By James Harper, Executive Sponsor of Rule of Law and CSR at Legal Futures’ Associates LexisNexis UK
Jury trials sit at the heart of the criminal justice system in England and Wales. The opportunity to put your case before 12 of your peers is so fundamental to how we enact justice, many consider it to be a constitutional right. The Government’s recent proposal to suspend jury trials is a potential threat to the Rule of Law – i.e. a legal system that treats everyone equally and which you can access, no matter who you are.
Restricting access to jury trials for certain offences would damage these rights for many citizens – a huge number of whom have already had to wait an inordinate length of time to have their case heard. Whether accused or victim, this is a huge mental and emotional burden which should not be happening in a modern, first world country.
Part of the excuse for this extraordinary move is the backlog of cases in the magistrates and criminal courts of England and Wales, arising as a direct result of COVID-19. While COIVD-19 restrictions have led to an increase, approximately 97% of the backlog in the Crown Courts pre-dates COVID-19 lockdowns. In the Magistrates Courts, over 80% of the backlog pre-dates COVID-19.
We have to be clear: the pandemic is not the cause of the backlog or the dysfunctional criminal justice system. Instead, years of underinvestment in justice, in legal aid, in the court system, together with reduced sitting days and court closures, have all left a legacy which has only been exacerbated by the current crisis.
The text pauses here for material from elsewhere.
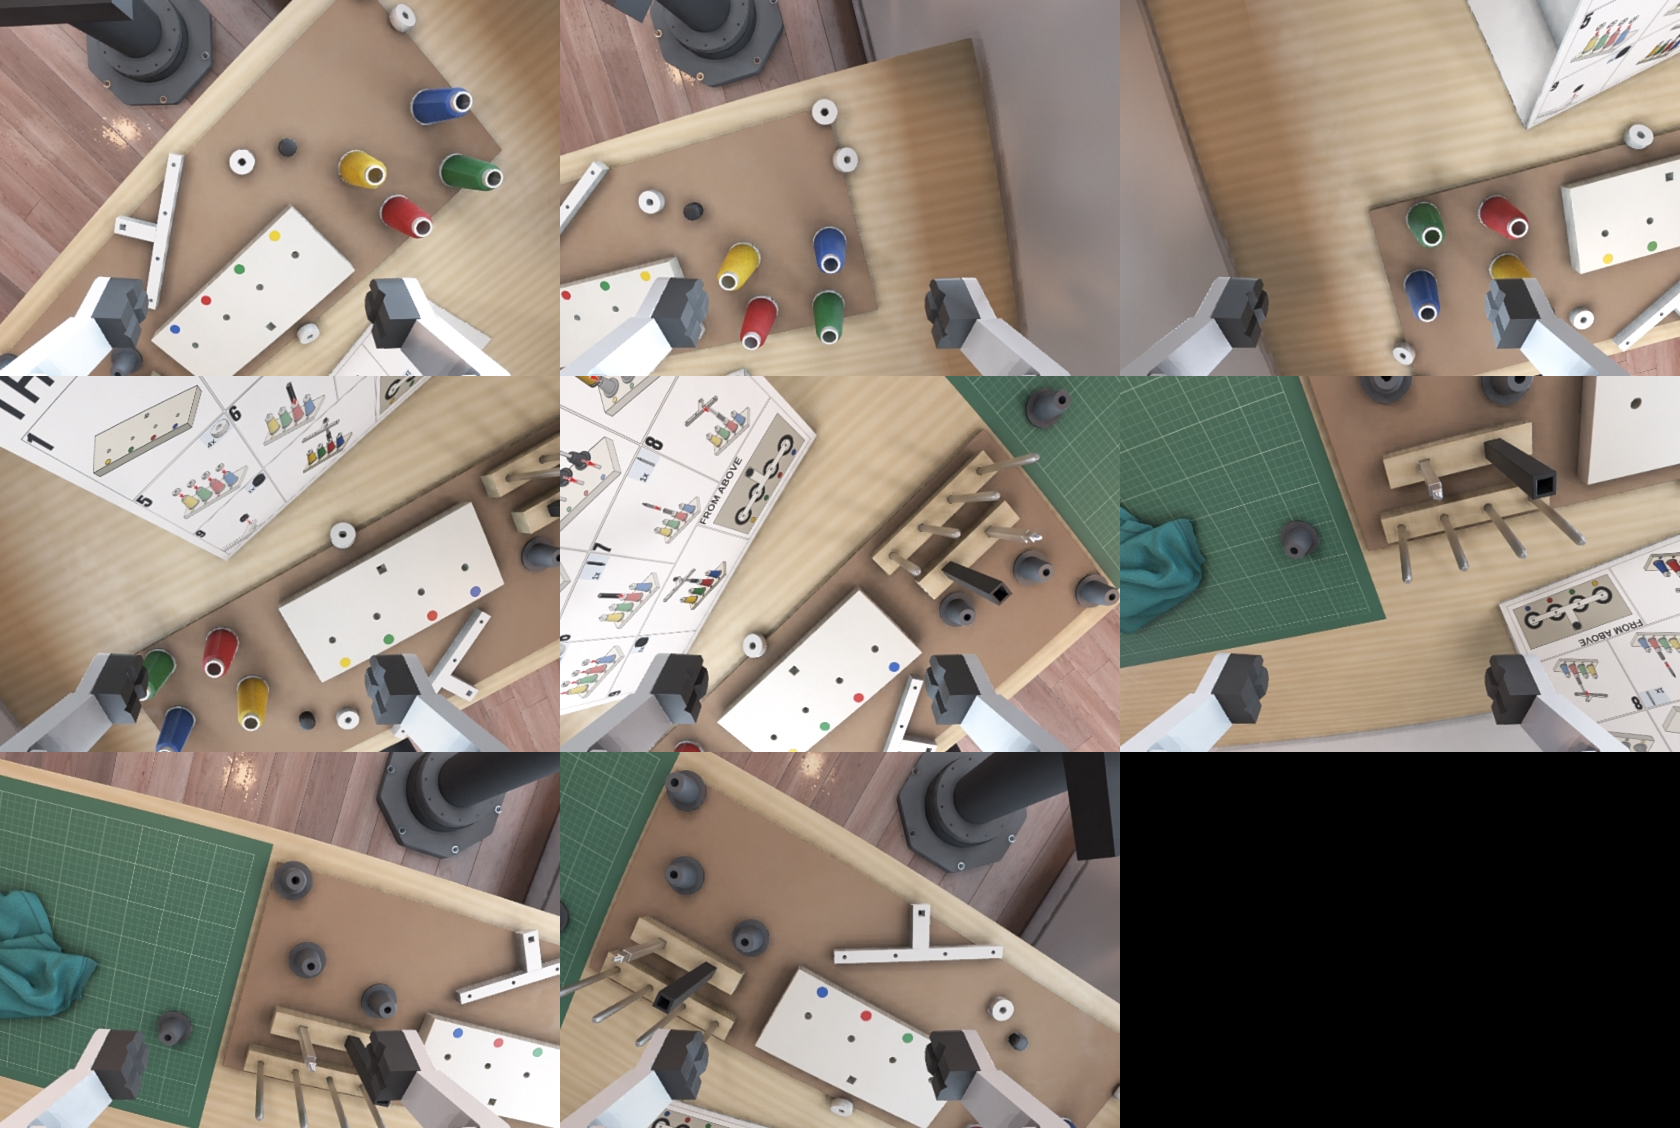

The right to trial by your peers is one way of guaranteeing fair treatment. However, removing jury trials would have a hugely disproportionate impact on Black citizens (and, indeed, all those across the BAME community) – at the very moment when we are discussing the inequality of rights arising from years of systemic racism.
BAME individuals are over-represented in the criminal justice system – they are far more likely to end up in the courts. A study by Professor Cheryl Thomas found that “…there is good evidence that members of BAME groups are over-represented at virtually every stage of the criminal justice process in England and Wales relative to their representation in the general population”.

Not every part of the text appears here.